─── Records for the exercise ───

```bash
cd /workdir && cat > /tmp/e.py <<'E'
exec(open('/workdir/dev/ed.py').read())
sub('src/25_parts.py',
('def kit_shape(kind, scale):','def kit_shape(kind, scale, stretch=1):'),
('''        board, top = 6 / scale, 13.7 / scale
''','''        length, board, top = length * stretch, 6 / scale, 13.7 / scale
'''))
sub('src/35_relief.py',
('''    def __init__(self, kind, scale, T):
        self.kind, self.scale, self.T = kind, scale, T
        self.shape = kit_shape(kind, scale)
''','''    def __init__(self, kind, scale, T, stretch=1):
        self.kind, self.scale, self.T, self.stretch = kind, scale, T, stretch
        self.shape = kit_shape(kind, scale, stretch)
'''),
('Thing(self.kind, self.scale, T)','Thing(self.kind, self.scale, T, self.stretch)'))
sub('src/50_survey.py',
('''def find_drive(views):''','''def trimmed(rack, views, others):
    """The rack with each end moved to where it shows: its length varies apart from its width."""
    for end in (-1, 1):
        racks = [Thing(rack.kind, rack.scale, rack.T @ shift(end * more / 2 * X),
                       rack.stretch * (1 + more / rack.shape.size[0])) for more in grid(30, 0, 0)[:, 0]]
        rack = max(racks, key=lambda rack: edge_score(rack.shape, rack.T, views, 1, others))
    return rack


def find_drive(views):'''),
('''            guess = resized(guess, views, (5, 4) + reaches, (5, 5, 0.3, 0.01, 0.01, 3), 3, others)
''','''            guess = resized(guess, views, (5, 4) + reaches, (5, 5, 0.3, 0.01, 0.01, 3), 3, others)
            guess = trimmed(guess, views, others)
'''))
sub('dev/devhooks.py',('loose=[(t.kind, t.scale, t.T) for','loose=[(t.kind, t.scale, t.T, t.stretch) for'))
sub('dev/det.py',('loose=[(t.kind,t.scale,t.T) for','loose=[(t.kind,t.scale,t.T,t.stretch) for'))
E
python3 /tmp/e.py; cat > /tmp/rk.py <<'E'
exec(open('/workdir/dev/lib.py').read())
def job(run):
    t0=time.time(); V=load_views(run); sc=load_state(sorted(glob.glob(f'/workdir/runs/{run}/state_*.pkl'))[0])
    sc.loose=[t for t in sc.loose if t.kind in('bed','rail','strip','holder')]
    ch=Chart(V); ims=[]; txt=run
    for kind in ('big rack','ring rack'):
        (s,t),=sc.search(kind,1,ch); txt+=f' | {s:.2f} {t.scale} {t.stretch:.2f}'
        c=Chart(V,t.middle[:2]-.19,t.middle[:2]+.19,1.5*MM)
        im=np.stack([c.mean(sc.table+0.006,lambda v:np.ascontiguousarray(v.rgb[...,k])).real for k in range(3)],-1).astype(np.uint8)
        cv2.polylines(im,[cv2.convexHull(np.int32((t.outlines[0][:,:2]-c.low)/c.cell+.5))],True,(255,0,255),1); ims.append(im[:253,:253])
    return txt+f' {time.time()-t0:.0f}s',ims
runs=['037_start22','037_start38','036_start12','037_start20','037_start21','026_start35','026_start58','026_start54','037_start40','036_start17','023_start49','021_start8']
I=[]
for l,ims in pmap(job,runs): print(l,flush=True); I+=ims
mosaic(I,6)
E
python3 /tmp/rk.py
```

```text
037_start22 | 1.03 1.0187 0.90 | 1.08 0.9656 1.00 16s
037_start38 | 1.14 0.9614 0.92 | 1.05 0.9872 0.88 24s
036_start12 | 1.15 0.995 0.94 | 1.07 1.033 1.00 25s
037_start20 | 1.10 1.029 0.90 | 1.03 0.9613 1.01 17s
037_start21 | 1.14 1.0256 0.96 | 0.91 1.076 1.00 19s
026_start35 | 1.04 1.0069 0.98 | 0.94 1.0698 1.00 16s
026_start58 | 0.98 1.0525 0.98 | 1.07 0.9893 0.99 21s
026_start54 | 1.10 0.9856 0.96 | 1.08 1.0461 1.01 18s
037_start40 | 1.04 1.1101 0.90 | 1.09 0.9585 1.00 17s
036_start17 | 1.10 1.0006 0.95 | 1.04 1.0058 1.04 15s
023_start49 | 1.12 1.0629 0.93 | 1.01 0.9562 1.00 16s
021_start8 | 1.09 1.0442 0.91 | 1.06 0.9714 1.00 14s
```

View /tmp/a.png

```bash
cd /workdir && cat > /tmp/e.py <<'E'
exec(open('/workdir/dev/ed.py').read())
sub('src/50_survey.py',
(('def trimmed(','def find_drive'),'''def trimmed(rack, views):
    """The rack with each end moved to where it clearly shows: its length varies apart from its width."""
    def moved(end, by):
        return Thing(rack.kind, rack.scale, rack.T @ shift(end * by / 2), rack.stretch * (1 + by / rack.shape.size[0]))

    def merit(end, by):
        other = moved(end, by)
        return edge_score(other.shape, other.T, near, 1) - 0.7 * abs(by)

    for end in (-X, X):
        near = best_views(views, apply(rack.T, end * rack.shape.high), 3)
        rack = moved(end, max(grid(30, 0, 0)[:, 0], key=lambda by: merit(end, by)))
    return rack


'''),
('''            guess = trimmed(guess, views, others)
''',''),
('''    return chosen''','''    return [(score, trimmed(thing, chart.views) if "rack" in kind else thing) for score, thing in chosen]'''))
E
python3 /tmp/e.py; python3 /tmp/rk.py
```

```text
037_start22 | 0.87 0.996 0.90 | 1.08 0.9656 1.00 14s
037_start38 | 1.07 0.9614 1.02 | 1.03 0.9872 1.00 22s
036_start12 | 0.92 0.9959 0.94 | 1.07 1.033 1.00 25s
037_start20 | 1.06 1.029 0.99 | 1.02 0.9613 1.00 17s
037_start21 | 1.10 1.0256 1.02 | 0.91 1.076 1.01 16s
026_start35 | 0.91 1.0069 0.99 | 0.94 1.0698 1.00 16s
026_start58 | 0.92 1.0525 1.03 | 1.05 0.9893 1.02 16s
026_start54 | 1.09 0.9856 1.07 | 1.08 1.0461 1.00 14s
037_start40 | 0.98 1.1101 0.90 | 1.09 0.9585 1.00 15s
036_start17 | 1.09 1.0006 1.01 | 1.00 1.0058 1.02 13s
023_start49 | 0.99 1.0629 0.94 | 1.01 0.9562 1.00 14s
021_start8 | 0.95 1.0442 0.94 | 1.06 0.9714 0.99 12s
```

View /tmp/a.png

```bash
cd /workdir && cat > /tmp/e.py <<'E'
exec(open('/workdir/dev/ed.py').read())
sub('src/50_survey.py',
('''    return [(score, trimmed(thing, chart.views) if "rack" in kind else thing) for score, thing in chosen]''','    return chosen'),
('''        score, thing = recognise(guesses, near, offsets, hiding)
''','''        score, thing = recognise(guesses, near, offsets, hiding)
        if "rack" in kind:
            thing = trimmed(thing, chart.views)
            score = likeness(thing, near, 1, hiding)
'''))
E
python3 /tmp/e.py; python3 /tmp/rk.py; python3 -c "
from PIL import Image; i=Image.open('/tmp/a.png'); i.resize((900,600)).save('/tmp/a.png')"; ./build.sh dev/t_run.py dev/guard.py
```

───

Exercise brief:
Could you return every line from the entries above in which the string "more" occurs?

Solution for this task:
        racks = [Thing(rack.kind, rack.scale, rack.T @ shift(end * more / 2 * X),
                       rack.stretch * (1 + more / rack.shape.size[0])) for more in grid(30, 0, 0)[:, 0]]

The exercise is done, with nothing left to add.